Wisnu memutar stir mobilnya perlahan, menekan sein kiri dan bersiap berbelok. Namun, mobilnya terhenti ketika sebuah motor tiba-tiba memotong jalan dengan seenaknya. Spontan, Wisnu menekan klakson panjang yang membuat semua orang di jalanan menoleh. Si pengendara berlalu begitu saja tanpa merasa bersalah. Luna bisa melihat raut emosi Wisnu, betulan emosi tanpa dibuat-buat.

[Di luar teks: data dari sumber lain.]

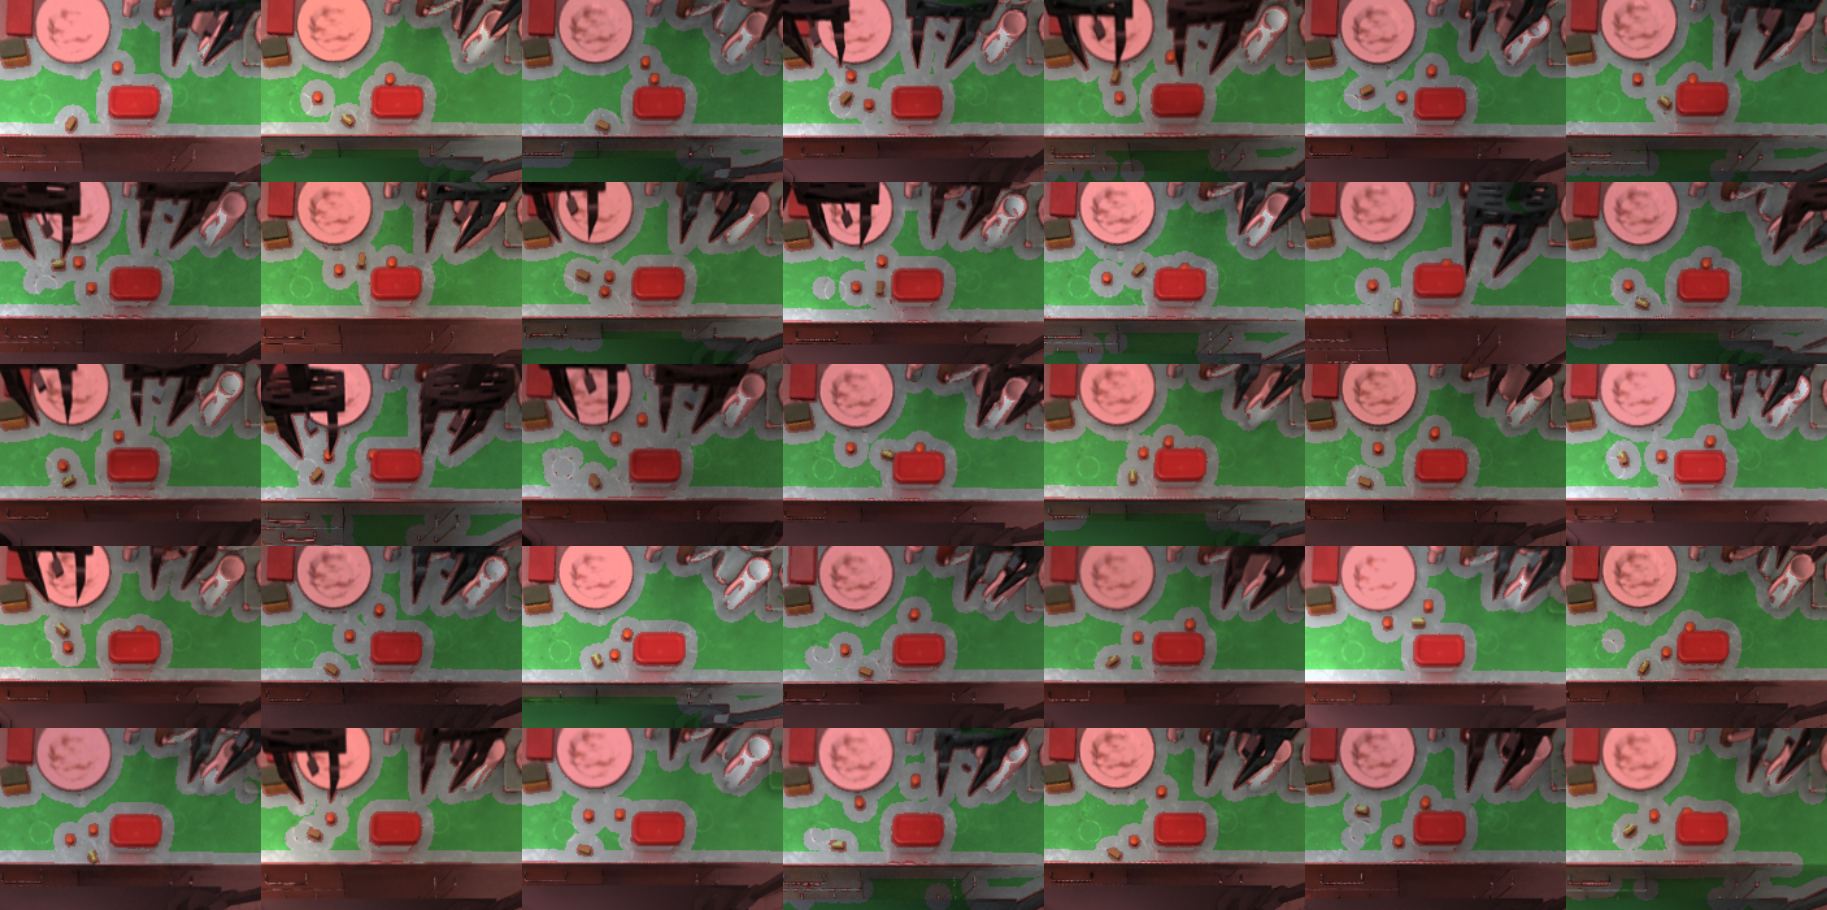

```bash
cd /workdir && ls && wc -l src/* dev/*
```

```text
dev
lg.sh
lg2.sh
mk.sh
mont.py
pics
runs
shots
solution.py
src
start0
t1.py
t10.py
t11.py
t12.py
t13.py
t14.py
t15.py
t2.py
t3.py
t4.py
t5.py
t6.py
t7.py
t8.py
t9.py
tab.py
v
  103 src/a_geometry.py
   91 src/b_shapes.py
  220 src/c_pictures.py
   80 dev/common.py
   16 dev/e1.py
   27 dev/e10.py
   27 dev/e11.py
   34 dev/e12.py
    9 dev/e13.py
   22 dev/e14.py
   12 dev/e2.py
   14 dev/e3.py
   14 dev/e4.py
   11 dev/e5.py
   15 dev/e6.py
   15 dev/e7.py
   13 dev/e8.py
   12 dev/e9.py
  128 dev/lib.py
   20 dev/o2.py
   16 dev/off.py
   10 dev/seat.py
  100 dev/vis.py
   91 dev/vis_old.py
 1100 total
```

"Sorry-sorry, itu tadi bikin kaget. Apa tadi? Tugas ya? Mmmm, ya gitu lah, semester tua. Harus cepat-cepat selesaiin tugas besar kalau mau skripsi awal. Soalnya ayah—" Wisnu mendadak diam. Kebiasaan tak pernah berbohong membuatnya hampir saja mengatakan hal-hal yang seharusnya tak ia ceritakan. Bukan berbohong, tapi Wisnu hanya belum siap menceritakan tentang rencana ayahnya yang menyuruh Wisnu untuk melanjutkan studi S2 nya di Jerman.

"Hm? Kenapa?"

"O-oh, nggak, gak papa. Nah udah sampai. Yuk turun?"

"Okeiiii~"

Luna dan Wisnu adalah dua dari sekian banyak orang yang selalu berlangganan di perpustakaan kota. Mereka berdua bahkan sengaja membuat kartu member supaya lebih mudah untuk meminjam buku disini. Jika diingat, pertemuan pertama mereka bukan di halte dekat kampus sewaktu hujan sore itu. Tapi disini, di perpustakaan kota.

"Aku pertama kali lihat kamu disini. Di meja dekat jendela, lagi baca bukunya Pramoedya Ananta Toer," ucap Wisnu sembari menatap sang gadis. Senyumnya merekah, begitu mengingat betul bagaimana waktu itu Luna seperti robot yang haus akan pengetahuan sejarah.

"Tapi aku gak tahu, aku ingatnya pertama ketemu di halte."

Tangan Wisnu menarik pergelangan Luna dengan lembut. Menuntunnya ke arah meja pojok yang lebih besar dari meja-meja dekat jendela. Suasana hening tapi hidup adalah suasana yang paling Luna senangi. Mereka semua, orang-orang yang sedang membaca buku disini, punya kegemaran yang sama dengan Luna. Memberi arti bahwa tak semua benci membaca. Banyak manusia yang mungkin kurang mengerti akan betapa spektakulernya sebuah buku yang mampu  mengantar imajinasi semua orang. Wisnu duduk di depan Luna, mulai menyiapkan kertas dan semua alat-alat perangnya. Sebenarnya, Wisnu sibuk dengan kuliahnya. Ditambah dengan tuntutan sang ayah yang kerap kali membuat pemuda itu sulit hanya sekedar untuk nongkrong di warung kopi. Tenaganya sudah habis diforsir, bahkan kemarin lusa, Wisnu sempat mimisan dan asam lambung karena sering melupakan makan. Luna tahu? Sekedar tahu kalau Wisnu sakit tapi tak tahu apa yang membuat si pujaan sampai terkulai. Ini juga yang menjadi alasan kenapa Wisnu tiba-tiba mengajak Luna ke perpustakaan kota.